Wednesday, April 8

Chicago, Chicago, that toddlin' band and/or town


If Memory Swerves™, 'twas on this day in history (April 8, 2016) that the Chicago Transmit Authority® — later, simply, "Chicago" — was inducted into the Rock 'n Roll Hall of Old Flames™. Never in the history of popular recording has a more unlikely assemblage of train conductors, railway signalmen and trolley car drivers gathered together with such sustaining musical efficiency as these hippy-haired horn blowers and pigskin pounders.
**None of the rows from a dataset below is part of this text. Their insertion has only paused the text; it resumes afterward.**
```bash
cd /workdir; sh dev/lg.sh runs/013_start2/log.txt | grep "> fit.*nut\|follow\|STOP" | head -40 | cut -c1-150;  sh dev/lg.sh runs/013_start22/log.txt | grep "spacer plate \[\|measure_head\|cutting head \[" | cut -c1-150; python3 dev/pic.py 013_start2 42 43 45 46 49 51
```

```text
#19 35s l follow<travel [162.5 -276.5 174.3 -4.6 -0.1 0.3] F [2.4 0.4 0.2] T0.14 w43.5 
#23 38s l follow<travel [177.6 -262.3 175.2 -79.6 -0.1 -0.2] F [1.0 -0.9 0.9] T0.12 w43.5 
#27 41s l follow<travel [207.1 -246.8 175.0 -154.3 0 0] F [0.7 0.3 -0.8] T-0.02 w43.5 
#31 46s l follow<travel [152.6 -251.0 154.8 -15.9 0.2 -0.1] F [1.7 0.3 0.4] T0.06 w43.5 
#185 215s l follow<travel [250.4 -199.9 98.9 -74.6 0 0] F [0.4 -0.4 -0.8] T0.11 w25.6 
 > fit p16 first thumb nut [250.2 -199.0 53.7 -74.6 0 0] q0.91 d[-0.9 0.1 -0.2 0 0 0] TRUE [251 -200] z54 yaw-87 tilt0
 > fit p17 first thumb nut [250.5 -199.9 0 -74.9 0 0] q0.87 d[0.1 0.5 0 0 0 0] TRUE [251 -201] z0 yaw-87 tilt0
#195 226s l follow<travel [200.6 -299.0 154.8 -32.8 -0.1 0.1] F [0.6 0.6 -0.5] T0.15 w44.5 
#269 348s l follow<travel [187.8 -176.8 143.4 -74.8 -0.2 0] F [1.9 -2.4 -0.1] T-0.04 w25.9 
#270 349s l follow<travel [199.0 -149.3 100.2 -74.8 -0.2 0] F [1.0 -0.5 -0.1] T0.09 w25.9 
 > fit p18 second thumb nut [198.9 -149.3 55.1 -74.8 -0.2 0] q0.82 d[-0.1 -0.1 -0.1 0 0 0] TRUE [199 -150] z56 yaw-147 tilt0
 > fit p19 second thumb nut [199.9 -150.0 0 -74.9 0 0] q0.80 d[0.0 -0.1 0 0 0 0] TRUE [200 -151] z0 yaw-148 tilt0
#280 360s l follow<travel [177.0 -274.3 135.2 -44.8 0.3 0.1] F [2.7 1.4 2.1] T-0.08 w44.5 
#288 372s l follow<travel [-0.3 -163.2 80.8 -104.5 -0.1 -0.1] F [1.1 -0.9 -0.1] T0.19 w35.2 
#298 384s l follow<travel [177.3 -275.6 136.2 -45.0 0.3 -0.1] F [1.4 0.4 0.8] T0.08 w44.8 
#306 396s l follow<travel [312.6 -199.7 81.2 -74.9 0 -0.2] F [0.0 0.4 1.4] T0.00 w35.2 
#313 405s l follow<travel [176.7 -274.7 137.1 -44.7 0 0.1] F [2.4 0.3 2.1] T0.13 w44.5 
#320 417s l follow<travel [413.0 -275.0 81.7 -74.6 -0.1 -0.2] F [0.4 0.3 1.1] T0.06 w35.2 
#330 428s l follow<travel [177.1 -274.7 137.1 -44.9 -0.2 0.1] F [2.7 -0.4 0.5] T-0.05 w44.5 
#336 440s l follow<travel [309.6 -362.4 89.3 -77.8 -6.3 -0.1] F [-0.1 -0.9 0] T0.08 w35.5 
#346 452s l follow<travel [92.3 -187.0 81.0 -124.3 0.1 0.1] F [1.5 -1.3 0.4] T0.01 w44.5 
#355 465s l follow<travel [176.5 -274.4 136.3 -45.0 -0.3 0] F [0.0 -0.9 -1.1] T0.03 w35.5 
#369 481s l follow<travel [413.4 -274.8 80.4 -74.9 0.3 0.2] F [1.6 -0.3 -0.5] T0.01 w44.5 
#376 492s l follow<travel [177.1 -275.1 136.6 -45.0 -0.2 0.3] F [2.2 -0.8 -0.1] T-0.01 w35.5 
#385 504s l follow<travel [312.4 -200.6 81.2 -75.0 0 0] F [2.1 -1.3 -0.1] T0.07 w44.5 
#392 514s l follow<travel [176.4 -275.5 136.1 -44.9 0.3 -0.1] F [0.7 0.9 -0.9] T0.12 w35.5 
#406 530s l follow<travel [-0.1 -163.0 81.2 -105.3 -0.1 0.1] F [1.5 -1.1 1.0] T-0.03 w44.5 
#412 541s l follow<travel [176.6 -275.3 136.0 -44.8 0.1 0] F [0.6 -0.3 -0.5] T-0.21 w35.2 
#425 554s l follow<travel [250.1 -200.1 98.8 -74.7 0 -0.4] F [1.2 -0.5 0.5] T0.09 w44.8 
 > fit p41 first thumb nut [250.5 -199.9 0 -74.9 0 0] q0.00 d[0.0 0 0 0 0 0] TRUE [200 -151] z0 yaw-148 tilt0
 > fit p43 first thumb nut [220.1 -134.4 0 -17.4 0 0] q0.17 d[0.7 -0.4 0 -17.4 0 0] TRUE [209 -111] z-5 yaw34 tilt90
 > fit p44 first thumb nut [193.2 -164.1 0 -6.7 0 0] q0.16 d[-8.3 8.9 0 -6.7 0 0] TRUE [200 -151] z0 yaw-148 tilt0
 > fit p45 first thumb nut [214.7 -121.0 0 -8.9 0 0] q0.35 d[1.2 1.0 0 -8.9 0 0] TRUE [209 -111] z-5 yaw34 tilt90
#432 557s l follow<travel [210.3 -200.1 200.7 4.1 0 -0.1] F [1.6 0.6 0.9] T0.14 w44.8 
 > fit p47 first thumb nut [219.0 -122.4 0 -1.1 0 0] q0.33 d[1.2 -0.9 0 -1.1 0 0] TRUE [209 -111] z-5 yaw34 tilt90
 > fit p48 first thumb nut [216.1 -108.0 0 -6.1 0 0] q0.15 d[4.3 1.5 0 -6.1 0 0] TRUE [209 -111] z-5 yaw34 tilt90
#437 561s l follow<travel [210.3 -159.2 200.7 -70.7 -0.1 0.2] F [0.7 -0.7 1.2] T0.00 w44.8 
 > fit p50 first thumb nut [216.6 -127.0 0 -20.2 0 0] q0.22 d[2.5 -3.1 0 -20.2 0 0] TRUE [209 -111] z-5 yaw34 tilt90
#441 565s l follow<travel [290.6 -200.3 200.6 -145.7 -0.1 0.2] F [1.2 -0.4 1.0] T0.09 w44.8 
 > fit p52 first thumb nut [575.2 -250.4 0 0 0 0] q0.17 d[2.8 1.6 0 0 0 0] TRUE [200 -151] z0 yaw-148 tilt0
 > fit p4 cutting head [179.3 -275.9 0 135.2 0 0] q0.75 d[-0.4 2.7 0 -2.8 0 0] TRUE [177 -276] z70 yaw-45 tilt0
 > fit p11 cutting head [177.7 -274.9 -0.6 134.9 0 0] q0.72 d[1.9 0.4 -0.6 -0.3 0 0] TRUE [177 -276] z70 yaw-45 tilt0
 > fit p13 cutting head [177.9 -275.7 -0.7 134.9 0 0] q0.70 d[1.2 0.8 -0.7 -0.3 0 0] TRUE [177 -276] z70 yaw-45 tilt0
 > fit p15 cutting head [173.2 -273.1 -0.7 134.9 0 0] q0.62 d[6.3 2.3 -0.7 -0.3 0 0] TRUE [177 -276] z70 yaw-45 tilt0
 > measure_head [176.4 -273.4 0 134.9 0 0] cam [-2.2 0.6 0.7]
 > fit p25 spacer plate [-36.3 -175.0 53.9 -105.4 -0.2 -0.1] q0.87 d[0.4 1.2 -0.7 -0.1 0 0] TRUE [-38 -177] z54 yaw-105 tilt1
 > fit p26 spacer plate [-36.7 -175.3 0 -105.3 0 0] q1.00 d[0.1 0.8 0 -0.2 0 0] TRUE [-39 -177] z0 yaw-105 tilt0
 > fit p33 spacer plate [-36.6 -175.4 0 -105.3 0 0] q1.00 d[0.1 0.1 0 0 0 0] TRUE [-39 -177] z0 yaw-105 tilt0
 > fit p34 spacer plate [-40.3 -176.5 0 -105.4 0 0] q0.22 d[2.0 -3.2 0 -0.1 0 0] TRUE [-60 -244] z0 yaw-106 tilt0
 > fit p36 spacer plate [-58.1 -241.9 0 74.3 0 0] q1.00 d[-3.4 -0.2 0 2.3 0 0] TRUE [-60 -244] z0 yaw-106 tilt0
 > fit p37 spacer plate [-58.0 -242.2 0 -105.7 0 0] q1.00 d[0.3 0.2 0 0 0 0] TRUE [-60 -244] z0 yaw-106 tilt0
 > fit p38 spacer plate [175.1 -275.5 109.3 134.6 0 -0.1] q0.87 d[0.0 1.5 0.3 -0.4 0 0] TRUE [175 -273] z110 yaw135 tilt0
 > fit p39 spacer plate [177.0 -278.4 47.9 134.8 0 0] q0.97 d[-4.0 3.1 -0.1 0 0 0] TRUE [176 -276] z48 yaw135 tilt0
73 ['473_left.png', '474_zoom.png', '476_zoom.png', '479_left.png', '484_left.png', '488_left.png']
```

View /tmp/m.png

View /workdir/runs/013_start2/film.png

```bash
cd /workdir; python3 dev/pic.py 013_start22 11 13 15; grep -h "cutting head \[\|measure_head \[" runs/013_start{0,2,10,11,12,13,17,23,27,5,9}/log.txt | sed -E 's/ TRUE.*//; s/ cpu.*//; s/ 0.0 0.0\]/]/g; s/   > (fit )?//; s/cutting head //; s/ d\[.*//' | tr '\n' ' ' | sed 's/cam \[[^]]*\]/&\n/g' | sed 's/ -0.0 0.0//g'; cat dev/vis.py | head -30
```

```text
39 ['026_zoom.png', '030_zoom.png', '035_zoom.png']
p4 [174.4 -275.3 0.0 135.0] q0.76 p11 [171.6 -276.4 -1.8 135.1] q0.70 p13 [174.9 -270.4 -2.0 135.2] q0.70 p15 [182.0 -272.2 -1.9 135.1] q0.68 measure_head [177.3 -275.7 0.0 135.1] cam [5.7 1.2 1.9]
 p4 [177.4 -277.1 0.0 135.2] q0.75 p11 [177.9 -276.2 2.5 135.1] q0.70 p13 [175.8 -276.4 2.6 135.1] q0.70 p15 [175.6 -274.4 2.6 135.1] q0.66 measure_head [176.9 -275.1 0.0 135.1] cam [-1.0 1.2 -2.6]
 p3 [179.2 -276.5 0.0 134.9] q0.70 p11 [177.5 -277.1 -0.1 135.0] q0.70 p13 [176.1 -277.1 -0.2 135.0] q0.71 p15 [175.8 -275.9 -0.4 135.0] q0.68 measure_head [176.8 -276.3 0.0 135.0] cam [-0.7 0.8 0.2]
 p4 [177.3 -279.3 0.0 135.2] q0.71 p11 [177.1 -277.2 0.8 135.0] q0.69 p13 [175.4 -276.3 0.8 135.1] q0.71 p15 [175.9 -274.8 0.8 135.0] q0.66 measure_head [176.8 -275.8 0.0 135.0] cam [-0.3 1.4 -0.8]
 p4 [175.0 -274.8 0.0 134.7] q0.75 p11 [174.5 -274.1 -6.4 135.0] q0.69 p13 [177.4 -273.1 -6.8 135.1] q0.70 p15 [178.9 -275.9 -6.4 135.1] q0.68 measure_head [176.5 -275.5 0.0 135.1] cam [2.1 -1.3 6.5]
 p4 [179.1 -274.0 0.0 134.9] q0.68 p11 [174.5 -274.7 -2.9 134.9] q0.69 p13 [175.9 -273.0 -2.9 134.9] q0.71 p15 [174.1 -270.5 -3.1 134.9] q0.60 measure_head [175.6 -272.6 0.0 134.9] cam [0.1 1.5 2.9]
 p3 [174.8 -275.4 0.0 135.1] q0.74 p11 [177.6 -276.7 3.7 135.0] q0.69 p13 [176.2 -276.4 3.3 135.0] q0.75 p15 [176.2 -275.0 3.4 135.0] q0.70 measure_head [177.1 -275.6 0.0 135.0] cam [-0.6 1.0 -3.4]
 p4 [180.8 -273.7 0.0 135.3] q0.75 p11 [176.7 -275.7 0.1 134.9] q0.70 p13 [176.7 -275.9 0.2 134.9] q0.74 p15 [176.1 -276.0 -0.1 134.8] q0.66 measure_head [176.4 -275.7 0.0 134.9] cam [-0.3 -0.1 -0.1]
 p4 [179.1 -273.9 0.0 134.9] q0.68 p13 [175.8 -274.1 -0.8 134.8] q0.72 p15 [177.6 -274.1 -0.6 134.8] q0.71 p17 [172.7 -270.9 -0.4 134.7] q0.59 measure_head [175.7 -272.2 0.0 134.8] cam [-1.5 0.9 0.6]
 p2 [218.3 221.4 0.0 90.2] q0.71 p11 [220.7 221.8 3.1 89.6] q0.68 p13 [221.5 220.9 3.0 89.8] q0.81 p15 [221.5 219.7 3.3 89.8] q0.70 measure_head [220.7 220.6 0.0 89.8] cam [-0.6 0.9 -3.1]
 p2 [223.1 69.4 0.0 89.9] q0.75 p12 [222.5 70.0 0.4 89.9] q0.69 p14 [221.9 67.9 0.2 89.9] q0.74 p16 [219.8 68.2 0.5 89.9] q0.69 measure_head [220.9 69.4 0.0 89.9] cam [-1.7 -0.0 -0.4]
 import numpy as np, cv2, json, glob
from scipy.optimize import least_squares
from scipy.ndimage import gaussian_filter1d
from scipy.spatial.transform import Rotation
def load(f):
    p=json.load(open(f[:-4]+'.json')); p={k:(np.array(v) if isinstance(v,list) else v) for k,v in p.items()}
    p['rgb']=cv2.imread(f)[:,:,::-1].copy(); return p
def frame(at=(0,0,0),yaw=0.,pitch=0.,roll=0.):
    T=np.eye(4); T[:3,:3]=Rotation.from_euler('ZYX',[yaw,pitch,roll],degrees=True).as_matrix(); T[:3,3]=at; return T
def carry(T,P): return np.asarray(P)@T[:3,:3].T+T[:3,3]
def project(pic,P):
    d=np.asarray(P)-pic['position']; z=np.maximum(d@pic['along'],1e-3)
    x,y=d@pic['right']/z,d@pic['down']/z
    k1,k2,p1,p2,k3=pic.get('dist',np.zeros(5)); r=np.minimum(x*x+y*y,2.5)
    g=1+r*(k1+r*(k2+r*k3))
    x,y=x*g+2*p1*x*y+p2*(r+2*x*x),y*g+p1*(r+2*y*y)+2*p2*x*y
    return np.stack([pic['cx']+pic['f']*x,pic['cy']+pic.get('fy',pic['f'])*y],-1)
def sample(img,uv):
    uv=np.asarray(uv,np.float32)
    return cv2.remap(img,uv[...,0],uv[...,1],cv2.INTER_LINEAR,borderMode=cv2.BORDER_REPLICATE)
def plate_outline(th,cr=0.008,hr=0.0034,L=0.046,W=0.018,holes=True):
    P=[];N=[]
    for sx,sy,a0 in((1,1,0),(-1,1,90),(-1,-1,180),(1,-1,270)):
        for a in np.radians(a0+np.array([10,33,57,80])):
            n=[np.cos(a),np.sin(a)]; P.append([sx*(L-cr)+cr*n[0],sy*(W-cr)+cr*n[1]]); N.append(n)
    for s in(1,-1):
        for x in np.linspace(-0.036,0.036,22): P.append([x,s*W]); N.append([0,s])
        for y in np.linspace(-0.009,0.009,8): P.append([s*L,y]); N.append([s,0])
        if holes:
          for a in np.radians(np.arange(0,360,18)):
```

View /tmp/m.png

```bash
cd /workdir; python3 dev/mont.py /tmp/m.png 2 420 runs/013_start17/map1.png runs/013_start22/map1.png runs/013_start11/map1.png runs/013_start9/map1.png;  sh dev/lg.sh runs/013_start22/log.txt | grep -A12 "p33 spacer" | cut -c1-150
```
They redefined what a brass band could be and their multi-textured song offerings and gigantine album packagings would take to the Billboard® Charts with singular — if not double or triple-plattered — aplomb for years. That they would return to the world stage for the ceremonies in Cleveland was a much needed (handgun) shot in the arm to their namesake Second-Tier City™, a toddlin', windblown township that was seeing bad news arrive on its doorstep with every afternoon delivery of the Chicago Today® broadsheet. To wit: Their bi-annual overtures to host the Special Olympic® Games were dismissed with a snicker by the United Nations, their hair-hatted Mayor Rahm Blagoyavich, a once and future foul-mouthed U.S. Senator, remained under big house arrest, and their hopes that a space-age, lake-fronted museum would supplant the hideousness of Soldier’s Memorial Field were about to be dashed. Then there were the ongoing failings: Their professional sporting teams were an altogether embarrassment, the culinary skills of their restaurateurs had been savaged by the Michelin® Ma'am and the dismantling of their advert agencies proceeded unchecked, with creative directors taking to the pavement with their absconded portfolio cases and ponytails en masse. If someone were to somehow trumpet the return of The City of Big Shoulders, Stumochs and Hind Ends™, who better than the bloody blowhards in the bland? Original members Mangione, Peterik, DeYoung, etCetera had welcomed a new crop of trombonists and tubateers to the fold and the stage at the Bar-Kays® Center on the gig night was "jammed" to full capacity for a anticipated jam session alongside other lone-monikered state-sanctioned inductees Kansas, Boston and Baton Rouge. Today, the grizzled, soul-patched road warriors in Chicago journey on. 'Tis “only the beginning” for these journeymen noisemakers. 25 or 6…to more, gents!!